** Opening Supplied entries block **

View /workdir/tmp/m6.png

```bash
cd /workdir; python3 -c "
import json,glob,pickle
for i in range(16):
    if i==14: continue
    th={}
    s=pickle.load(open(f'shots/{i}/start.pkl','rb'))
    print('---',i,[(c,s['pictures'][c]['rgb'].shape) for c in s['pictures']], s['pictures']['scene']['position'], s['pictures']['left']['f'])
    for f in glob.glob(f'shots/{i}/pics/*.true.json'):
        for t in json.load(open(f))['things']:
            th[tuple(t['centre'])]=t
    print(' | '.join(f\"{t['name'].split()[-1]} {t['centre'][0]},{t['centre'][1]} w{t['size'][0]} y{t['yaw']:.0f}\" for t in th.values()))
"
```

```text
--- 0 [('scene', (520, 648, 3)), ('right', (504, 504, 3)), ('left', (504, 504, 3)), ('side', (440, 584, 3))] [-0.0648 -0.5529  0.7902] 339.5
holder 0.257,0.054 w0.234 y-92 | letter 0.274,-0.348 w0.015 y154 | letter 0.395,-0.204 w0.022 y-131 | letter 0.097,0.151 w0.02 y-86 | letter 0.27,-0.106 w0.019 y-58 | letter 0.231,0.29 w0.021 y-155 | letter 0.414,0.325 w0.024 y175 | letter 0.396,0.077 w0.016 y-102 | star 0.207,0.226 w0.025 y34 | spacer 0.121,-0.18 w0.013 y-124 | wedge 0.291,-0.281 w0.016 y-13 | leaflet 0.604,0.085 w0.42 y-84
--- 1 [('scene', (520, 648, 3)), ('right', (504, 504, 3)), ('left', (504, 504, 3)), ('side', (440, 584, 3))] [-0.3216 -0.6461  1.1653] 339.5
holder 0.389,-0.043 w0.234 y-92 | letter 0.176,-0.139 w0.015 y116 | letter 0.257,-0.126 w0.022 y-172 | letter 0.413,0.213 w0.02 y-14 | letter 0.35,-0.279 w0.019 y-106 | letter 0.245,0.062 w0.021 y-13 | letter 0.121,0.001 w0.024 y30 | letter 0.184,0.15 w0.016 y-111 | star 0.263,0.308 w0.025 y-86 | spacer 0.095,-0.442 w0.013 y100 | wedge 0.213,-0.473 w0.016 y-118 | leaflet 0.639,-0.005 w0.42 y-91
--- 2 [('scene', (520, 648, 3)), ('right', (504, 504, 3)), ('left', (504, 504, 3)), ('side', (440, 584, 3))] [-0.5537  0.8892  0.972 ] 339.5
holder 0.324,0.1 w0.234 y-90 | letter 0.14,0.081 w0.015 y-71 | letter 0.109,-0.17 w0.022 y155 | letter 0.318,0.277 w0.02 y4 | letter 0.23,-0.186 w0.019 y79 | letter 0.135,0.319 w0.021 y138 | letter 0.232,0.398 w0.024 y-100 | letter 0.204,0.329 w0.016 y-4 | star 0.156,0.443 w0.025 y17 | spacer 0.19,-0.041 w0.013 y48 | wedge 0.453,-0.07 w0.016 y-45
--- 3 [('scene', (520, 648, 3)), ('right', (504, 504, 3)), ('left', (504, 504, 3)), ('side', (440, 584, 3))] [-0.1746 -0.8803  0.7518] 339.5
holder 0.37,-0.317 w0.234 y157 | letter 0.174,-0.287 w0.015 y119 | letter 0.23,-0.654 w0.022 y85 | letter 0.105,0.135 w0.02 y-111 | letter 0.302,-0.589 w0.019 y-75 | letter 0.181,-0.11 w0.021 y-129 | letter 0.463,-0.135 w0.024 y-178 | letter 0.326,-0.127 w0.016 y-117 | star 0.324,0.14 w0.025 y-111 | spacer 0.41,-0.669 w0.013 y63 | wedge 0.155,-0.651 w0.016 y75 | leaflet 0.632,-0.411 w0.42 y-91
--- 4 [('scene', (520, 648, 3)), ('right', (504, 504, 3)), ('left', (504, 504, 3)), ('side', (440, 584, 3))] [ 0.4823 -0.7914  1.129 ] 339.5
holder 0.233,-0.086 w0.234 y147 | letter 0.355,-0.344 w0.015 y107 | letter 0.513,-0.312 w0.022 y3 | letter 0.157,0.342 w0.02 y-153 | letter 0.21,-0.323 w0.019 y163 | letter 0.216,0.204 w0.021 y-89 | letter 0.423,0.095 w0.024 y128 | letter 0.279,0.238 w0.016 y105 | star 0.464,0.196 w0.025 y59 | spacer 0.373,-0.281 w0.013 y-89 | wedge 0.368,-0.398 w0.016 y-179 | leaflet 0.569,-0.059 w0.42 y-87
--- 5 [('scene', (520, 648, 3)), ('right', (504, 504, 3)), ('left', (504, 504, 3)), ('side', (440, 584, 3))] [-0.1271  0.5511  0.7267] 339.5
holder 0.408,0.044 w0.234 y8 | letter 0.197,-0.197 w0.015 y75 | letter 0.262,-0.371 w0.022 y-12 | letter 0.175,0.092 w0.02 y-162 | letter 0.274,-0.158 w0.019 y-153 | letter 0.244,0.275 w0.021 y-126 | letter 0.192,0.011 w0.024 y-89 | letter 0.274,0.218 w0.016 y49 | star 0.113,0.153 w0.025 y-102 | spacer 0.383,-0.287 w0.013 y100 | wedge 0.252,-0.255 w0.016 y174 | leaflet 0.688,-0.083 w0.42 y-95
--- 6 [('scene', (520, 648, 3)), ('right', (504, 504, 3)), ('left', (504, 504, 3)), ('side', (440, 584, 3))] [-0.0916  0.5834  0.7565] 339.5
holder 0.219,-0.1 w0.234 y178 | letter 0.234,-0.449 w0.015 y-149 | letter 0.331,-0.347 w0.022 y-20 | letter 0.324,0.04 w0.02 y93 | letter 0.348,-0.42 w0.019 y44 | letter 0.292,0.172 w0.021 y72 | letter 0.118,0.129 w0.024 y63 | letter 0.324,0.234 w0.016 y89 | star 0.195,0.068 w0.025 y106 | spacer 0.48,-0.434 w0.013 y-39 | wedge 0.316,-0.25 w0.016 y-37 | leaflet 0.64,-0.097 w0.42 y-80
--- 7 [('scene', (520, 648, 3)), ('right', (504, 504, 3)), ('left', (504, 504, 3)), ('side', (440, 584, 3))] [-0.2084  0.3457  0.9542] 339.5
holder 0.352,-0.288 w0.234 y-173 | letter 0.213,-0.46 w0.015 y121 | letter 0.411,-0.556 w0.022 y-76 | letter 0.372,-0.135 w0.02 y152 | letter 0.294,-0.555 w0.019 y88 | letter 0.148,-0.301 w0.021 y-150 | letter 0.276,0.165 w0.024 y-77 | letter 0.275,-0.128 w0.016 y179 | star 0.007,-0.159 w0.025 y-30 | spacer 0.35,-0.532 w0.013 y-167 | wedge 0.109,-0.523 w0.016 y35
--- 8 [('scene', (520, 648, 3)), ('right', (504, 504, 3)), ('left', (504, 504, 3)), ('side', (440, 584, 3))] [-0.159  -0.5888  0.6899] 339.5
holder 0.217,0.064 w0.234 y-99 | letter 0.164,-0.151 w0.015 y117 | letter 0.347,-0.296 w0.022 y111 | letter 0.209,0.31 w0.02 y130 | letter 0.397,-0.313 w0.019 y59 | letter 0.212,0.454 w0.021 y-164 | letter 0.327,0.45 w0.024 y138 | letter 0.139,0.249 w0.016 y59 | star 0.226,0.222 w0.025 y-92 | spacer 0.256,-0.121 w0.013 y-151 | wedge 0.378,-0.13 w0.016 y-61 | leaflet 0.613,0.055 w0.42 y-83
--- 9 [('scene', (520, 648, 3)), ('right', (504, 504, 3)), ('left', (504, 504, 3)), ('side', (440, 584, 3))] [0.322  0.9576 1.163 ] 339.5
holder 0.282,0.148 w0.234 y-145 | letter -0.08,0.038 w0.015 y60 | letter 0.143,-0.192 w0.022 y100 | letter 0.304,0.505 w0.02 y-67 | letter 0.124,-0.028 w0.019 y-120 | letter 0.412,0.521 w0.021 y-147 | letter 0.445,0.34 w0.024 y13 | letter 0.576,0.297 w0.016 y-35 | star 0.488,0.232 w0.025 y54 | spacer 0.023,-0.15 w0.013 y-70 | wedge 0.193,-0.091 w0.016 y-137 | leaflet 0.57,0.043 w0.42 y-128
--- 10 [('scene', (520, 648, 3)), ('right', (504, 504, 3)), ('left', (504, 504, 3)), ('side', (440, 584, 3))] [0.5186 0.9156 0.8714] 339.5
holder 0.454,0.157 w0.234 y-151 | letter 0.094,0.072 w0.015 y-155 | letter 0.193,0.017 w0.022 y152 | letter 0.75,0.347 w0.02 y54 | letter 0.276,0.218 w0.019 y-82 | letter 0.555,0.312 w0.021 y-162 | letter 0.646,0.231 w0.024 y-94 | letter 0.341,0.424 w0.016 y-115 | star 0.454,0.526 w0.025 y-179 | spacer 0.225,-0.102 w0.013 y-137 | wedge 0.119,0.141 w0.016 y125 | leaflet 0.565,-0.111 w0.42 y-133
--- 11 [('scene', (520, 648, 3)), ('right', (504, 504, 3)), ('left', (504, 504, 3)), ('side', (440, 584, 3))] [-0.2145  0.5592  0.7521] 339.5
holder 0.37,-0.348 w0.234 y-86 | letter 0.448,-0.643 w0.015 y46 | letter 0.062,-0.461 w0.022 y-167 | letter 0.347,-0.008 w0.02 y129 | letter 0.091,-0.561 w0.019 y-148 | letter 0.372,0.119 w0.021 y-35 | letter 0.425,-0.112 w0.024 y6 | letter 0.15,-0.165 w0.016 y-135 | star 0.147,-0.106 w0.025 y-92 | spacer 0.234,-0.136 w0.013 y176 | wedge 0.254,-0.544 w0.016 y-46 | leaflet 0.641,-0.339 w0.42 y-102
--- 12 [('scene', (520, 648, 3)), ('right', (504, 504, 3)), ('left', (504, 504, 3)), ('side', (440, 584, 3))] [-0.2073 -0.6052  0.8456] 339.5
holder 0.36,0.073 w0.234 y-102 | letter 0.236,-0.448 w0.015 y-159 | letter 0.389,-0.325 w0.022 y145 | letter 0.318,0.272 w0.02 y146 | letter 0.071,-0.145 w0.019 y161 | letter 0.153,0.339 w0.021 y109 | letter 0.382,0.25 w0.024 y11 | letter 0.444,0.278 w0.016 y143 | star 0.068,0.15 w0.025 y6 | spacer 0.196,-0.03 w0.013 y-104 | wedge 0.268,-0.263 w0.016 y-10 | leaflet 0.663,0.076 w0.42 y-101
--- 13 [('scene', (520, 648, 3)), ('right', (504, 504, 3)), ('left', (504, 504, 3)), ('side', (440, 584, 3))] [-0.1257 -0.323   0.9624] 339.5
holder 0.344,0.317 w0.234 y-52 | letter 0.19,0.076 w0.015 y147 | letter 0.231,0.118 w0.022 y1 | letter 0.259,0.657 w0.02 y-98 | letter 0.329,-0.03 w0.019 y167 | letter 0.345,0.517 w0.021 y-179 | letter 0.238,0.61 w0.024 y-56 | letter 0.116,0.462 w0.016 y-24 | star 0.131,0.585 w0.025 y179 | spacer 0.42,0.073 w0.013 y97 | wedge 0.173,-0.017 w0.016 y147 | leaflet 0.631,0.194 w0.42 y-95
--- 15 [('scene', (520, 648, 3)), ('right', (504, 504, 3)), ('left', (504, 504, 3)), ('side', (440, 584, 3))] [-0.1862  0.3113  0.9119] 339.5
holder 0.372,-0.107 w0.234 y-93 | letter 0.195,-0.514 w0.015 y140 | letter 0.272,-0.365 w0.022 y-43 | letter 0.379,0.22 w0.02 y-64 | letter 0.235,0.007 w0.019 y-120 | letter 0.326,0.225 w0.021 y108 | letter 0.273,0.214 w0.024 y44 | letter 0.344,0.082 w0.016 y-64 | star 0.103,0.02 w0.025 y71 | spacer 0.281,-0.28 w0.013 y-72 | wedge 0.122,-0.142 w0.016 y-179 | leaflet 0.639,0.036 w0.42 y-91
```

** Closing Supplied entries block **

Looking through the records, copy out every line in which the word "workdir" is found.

View /workdir/tmp/m6.png
cd /workdir; python3 -c "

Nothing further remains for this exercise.